Dr. Grumpy: "Have you had any surgeries?"
Mr. Chole: "I had my gallbladder out."
Mrs. Chole: "Wait, I thought I was the one that had my gallbladder out?"
Mr. Chole: "No, it was definitely me. Remember? I had to miss your sister's wedding?"
Mrs. Chole: "Like you regretted that, anyway. But I thought that was for a business trip, and I had my gallbladder out at Christmas that year because your mother cooked that horribly greasy turkey and made me sick."
Mr. Chole: "At least she could cook. I'm pretty sure I'm the one that had it out, though."

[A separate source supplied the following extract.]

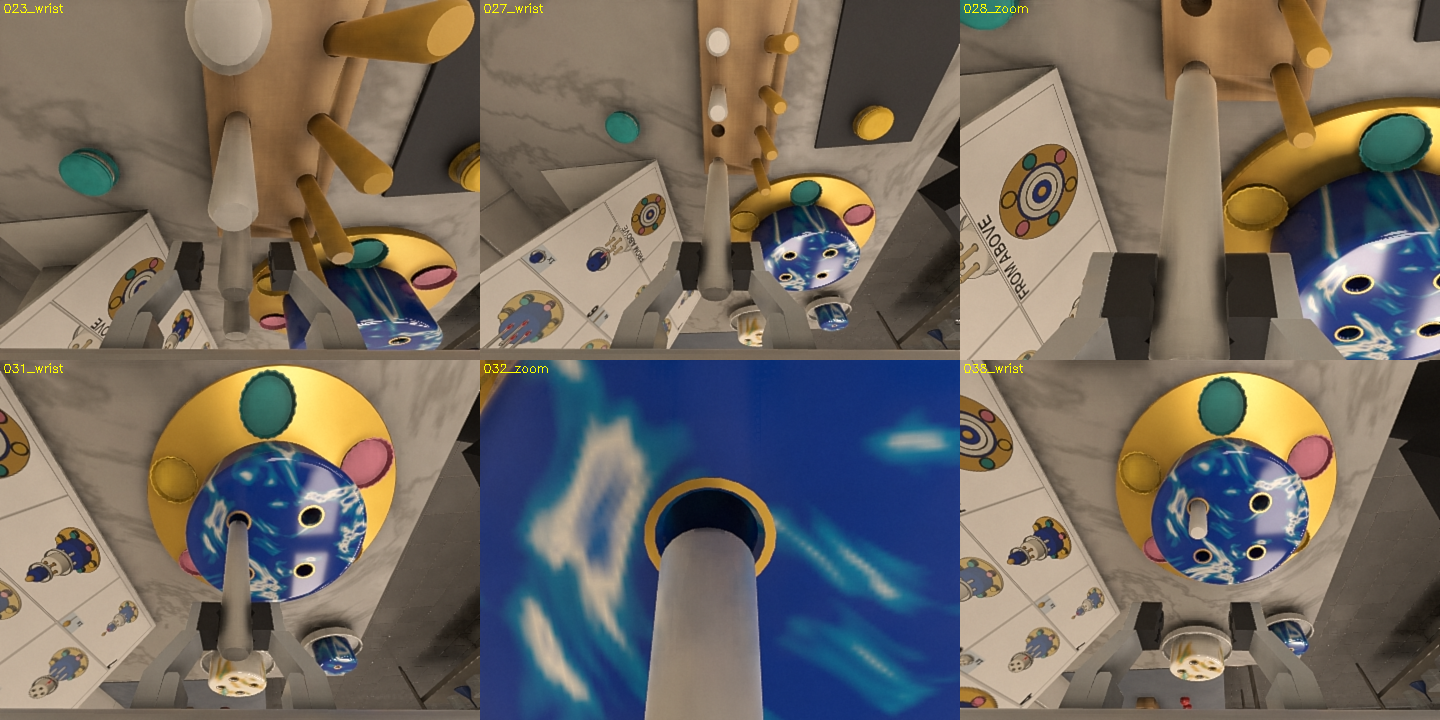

Mrs. Chole: "No, it was me. I have the scar to prove it. See?"
(pulls up her shirt)
Mr. Chole: "Let's ask the doctor. Dr. Grumpy, which of us had our gallbladder out?"
(pulls up his shirt)
Dr. Grumpy: "Uh, I'd say you both did. Can you please put your shirts down?"
(they both pull their shirts down)
Mr. Chole: "Anyway, besides that, I didn't have any other surgeries."
Mrs. Chole: "Your mother still couldn't cook."
6 comments:
Well you know that's a happy marriage when they each share the others surgeries and can complaint about mothers and cooking and it doesn't come to blows. Cute story.
Obviously inspired by the photo of LBJ in the mid-60s after he had his gallbladder out. He pulled up his shirt and showed God and everybody the scar. I never felt quite the same about Life magazine after that.
Hehe.
Togetherness of Covid 19 produces passive aggressive competitive behaviors. I had 2 , 28 year olds without a pot to pee in insisting that the needed a pre nup before they walk down the aisle next month. When I suggested that they did not they said I was trying to break them up, so I guess they will feel better by my getting paid a fee, I know I will.
It's cute to see an older couple whose love language is bickering.
Thank God it wasn't hemorrhoid surgery.